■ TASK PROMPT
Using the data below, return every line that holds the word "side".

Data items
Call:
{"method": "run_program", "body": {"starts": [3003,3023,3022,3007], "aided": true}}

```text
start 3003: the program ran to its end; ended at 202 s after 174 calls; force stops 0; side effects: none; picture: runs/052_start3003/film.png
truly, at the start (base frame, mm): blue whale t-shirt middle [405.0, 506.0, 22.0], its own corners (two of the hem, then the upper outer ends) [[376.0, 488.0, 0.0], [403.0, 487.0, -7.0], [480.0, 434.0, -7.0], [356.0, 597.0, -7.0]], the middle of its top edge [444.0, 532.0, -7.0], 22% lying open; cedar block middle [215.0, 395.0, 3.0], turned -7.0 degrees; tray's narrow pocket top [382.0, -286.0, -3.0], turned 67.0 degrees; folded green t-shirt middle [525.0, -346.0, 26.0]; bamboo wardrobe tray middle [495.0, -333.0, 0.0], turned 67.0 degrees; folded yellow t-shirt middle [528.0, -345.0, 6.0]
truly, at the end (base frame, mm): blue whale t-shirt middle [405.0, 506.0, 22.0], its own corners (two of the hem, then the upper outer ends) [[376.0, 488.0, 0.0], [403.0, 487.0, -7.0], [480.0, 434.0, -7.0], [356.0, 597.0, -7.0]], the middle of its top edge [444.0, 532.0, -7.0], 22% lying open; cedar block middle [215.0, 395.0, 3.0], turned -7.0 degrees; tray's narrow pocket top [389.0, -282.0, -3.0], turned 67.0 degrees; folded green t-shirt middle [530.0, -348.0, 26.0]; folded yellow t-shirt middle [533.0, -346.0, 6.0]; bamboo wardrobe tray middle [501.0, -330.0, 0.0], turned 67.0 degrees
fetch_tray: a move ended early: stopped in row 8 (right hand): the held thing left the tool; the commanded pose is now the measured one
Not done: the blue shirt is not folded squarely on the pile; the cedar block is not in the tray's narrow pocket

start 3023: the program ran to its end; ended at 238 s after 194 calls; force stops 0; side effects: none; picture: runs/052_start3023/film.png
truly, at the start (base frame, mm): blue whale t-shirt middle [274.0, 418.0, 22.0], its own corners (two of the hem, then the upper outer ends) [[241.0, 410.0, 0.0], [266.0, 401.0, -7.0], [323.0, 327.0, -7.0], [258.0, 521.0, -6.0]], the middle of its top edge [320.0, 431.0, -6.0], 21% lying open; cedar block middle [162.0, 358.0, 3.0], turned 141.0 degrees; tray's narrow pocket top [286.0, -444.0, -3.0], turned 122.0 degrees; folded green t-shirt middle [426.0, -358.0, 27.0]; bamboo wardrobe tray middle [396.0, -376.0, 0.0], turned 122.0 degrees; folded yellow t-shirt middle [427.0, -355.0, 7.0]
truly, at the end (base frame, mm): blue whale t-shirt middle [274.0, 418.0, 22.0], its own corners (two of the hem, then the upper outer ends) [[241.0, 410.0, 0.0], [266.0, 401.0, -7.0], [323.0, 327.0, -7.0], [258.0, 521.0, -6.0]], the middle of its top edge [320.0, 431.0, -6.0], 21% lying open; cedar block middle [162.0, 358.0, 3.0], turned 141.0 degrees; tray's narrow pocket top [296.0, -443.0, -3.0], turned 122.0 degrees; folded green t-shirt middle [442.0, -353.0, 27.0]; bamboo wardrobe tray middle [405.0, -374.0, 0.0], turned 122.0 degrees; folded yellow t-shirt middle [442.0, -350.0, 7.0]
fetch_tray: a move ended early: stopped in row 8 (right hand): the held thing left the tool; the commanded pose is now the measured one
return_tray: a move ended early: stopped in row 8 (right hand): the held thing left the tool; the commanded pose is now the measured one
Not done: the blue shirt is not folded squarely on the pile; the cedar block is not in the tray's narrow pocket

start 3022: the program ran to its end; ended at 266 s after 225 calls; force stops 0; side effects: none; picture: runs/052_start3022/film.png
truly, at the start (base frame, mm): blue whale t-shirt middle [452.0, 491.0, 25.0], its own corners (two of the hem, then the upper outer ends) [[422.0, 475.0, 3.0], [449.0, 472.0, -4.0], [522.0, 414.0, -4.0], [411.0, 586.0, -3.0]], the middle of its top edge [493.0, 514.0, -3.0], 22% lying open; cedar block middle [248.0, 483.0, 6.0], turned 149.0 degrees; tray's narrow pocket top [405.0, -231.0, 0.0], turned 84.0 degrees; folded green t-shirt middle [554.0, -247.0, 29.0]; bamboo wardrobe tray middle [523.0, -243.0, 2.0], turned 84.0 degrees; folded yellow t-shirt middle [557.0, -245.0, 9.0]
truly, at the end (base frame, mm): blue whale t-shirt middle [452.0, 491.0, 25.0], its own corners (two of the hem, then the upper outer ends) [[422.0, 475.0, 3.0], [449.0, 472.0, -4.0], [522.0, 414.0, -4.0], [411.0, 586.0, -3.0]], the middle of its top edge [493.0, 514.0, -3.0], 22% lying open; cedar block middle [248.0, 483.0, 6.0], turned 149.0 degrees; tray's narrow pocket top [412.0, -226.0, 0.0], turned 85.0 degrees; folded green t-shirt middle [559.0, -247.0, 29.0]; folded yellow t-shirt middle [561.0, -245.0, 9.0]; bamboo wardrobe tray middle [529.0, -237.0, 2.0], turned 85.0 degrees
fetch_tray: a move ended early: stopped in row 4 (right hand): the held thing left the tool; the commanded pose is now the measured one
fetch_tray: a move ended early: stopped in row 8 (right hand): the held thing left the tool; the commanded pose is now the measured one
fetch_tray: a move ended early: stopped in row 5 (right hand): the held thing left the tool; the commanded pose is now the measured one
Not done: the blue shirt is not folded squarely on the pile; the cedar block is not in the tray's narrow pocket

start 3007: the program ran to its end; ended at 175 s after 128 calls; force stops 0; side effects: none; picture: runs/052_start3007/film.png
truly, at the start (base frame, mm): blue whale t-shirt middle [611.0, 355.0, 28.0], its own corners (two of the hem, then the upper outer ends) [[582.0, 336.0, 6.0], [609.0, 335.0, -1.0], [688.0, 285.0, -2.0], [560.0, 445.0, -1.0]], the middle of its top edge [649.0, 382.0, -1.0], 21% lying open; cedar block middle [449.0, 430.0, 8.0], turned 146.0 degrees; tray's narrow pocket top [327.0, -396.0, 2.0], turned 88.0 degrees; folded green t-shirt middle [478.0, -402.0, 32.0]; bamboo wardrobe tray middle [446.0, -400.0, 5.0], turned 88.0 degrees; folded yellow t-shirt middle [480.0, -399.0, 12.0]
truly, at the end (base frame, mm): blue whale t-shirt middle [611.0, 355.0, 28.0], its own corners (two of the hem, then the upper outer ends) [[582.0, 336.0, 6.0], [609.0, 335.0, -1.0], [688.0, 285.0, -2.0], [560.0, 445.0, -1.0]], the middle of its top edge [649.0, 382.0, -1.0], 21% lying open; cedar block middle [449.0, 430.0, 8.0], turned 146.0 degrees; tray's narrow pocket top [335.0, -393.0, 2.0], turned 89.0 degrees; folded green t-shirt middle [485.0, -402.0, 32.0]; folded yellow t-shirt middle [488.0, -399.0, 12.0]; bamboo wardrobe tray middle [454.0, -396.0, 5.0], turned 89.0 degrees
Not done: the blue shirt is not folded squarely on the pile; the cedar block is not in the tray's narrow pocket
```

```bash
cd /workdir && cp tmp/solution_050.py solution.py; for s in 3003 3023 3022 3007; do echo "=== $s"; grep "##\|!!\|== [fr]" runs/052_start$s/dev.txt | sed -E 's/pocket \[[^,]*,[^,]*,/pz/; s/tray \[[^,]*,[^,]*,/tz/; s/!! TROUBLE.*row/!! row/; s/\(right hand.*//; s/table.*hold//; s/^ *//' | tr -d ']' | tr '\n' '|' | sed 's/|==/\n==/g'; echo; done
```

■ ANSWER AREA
start 3003: the program ran to its end; ended at 202 s after 174 calls; force stops 0; side effects: none; picture: runs/052_start3003/film.png
start 3023: the program ran to its end; ended at 238 s after 194 calls; force stops 0; side effects: none; picture: runs/052_start3023/film.png
start 3022: the program ran to its end; ended at 266 s after 225 calls; force stops 0; side effects: none; picture: runs/052_start3022/film.png
start 3007: the program ran to its end; ended at 175 s after 128 calls; force stops 0; side effects: none; picture: runs/052_start3007/film.png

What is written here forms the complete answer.